As the firefighters entered the reactor building, the needles on their radiation detectors twitched upward, indicating an exposure level of 25 rems — a standard measure of radiation exposure — per hour. The men were thus exposed to almost 70 times the average annual radiation dose in only one hour.

They climbed the stairs to SL-1’s floor level, anxiously watching their radiation detectors. About halfway up the stairs, the detectors’ needles pegged at their maximum reading of 200 rems per hour, Lamprecht said.

“We kept climbing the stairs — dumb us,” Lamprecht said.

Reaching the reactor room’s floor level, the firefighters peered into SL-1’s reactor room. Two men’s bodies lay on the floor, facing away from them, dead and riddled with radioactive shrapnel.
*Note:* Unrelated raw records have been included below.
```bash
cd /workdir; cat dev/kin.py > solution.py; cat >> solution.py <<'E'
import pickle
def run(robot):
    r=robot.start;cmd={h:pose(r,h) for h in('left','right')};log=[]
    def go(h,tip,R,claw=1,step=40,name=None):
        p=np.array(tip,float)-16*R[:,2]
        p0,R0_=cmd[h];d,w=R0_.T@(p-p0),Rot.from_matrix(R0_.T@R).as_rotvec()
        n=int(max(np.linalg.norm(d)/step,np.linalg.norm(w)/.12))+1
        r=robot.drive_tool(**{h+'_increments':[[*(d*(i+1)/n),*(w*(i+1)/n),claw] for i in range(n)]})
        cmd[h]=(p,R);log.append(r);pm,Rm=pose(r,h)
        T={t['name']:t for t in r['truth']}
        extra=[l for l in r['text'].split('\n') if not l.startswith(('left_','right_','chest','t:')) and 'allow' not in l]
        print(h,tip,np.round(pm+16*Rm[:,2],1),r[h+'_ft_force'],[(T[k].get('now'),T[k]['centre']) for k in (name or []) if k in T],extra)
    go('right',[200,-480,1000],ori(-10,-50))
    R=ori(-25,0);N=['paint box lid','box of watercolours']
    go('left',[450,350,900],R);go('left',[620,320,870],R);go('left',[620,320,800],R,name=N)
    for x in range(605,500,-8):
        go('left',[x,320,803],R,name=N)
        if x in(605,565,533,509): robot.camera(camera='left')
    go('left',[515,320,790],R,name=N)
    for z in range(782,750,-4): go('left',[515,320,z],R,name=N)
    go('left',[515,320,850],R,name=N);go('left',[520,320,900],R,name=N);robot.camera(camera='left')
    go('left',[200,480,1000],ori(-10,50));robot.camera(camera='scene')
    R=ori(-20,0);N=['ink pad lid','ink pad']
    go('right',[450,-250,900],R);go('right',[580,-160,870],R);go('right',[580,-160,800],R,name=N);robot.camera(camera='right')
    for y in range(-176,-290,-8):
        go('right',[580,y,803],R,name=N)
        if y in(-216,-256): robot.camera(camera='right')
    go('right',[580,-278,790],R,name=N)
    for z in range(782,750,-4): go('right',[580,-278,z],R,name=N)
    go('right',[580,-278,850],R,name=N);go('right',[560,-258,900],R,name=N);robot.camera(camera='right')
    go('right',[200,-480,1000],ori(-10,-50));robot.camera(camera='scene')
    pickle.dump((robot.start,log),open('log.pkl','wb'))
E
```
They didn’t see the third body, pinned to the ceiling some 12 feet above them by a metal plug.

Finally, good sense got the better of the firefighters. They moved out of the building.

Help soon arrived in the form of medical experts. Outside in bitter cold, the firefighters were stripped naked and scanned for radioactivity. Lamprecht said he had to scrub away a “hot spot” on his left shoulder before being cleared.

As a two-year investigation unfolded in the wake of the SL-1 accident, Lamprecht and his fellow firefighters went back to work.

Lamprecht retired from the site in 1995. One of two remaining survivors of the group of firefighters who first responded to SL-1, he’s still poring over research of the accident. He gives occasional speeches on his experience and has even appeared in a History Channel documentary on it.

In the nearly five decades that have passed since the SL-1 accident, several theories have emerged about why the reactor’s control rod was removed.

“We’ll never know for sure beyond a shadow of a doubt what happened, because, unfortunately, all three people died,” Lamprecht said.